Grève, sabotage et droit

Grèves dans le service public : pour un tournant juridique

En France, la grève est un droit constitutionnel. Il n’est pas question d’en contester le principe ni même de discuter de la légitimité des raisons pour lesquelles tels ou tels décident de l’exercer.
Mais il est clair que certains effets des grèves, ou plutôt de leurs excès, nuisent aux citoyens qui les subissent. Quelques mouvements de réaction surgissent d’ailleurs ici ou là depuis peu. Ainsi des usagers abonnés à des services de la SNCF qui réclament des compensations ou remboursement. Ou des étudiants non grévistes qui créent des groupes sur les réseaux sociaux pour s’opposer au blocage de leur université. Des pétitions sont lancées pour protester.

Déjà plusieurs fois utilisée dans un passé récent en France, les coupures d’électricité semblent emblématiques des excès auxquels peuvent être conduits certains grévistes. Ils n’en tirent aucun « avantage matériel », tandis que les dommages sont évidents pour ceux qui les subissent.

Ne pourrait-on pas imaginer un cadre juridique plus contraignant, qui dirait plus clairement où se situe la ligne rouge à ne pas franchir ? On permettrait peut-être ainsi aux grèves de ne pas se transformer en « guerre » (on entend d’aucuns parler de « conflit », « d’attaque », de »bataille », dire que « l’enjeu c’est d’obtenir une victoire », « on a besoin de gagner ») et d’éviter des actes qui provoquent l’hostilité, pour faire (enfin…) de la recherche d’un consensus l’objectif premier à poursuivre.

Par exemple, l'intention déjà affichée de la CGT de procéder à des coupures de courant serait condamnable en Angleterre, alors qu'elle ne l’est pas en France. Les usagers français peuvent subir ainsi les "sabotages" des grévistes.
 Dans le droit français, en cas de litige, chaque partie fait valoir ses droits, sans considération des droits et des dommages de l'adversaire. Notre culture est dominée par ce principe, que le code civil décline à foison.
Dans le droit anglais, il y a un principe différent et essentiel. En cas de litige, chaque partie a une obligation : "to mitigate the cost".
Qu'est ce que cela siignifie ?
Eh bien quand, dans un litige, un Anglais agit pour augmenter délibérément le dommage de son adversaire, sans avantage pour lui même, il devient répréhensible.
On retrouve partiellement cette idée dans le droit français, avec l'intention de nuire, mais c'est très flou, et seulement qualitatif. En droit anglais, c'est quantifié et opposable.

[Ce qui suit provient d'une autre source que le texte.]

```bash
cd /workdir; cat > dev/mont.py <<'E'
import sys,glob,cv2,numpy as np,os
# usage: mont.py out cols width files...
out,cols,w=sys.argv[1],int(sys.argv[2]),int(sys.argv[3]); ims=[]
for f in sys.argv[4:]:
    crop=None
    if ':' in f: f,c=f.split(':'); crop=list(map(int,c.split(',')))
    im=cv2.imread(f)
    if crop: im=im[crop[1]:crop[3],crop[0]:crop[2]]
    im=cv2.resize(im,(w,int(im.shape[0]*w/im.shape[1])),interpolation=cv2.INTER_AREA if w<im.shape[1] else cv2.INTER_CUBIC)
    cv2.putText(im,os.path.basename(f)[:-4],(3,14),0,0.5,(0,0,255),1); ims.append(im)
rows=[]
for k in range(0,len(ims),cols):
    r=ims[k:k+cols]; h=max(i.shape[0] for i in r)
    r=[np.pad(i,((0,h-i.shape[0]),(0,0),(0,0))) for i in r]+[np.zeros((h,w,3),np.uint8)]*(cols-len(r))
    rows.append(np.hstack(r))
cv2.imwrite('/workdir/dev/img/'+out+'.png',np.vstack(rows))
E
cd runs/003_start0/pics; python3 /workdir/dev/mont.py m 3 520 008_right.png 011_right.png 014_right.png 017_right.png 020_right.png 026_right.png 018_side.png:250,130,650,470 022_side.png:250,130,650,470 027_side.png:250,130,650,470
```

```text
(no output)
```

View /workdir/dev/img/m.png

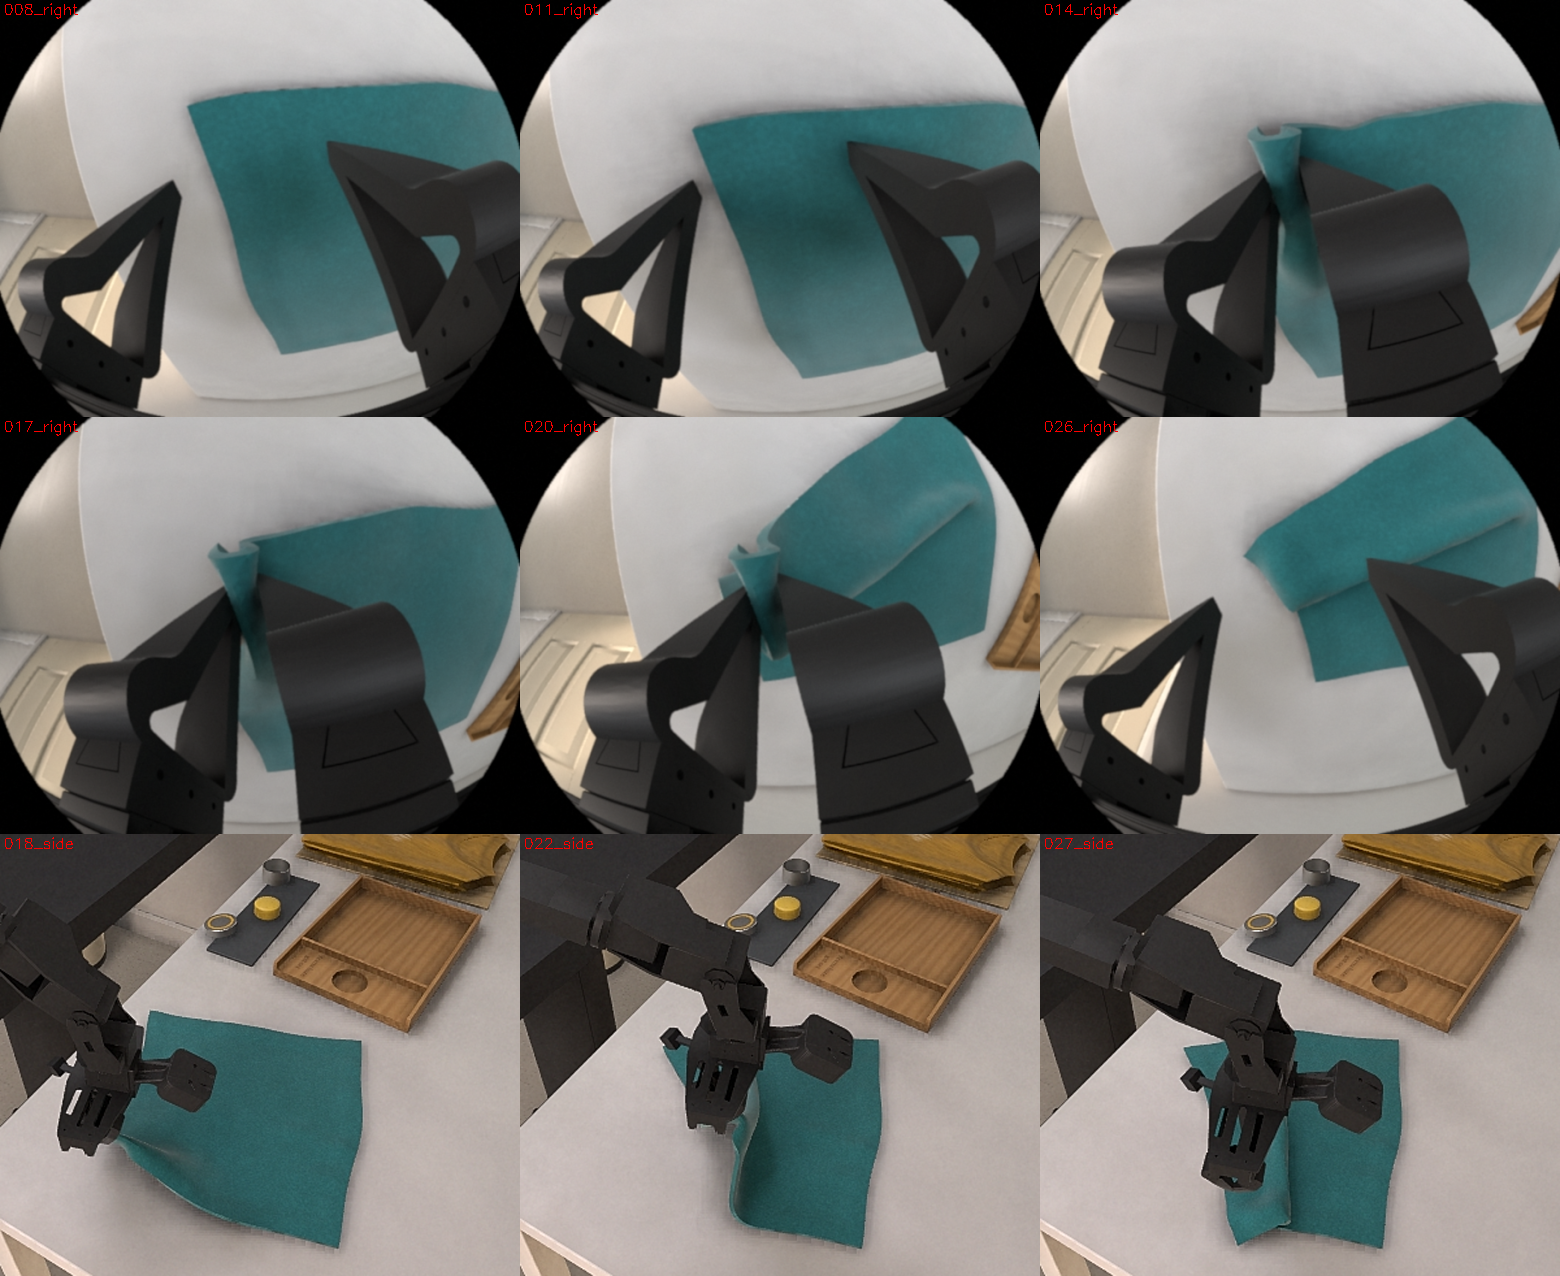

Ce sujet pourrait bien s'inviter dans la grande bataille actuelle de communication sur les grèves. Et ça serait bien....car la France crève de la surabondance de droits individuels et de l'absence ou de l'insuffisance de devoirs collectifs.
Et si le devoir du service public était notamment de limiter l'effet des grèves sur les usagers ? Voilà un joli débat.
Une grande avancée législative a été de ne plus payer les jours de grève. Une autre avancée serait donc de sanctionner les grévistes qui, par leur actes (et non par leur grève) augmentent le préjudice des usagers. Une coupure de courant déclenchée par un gréviste est un acte volontaire...dont nos chers militants CGT (ou autres) pourraient prochainement répondre devant un tribunal.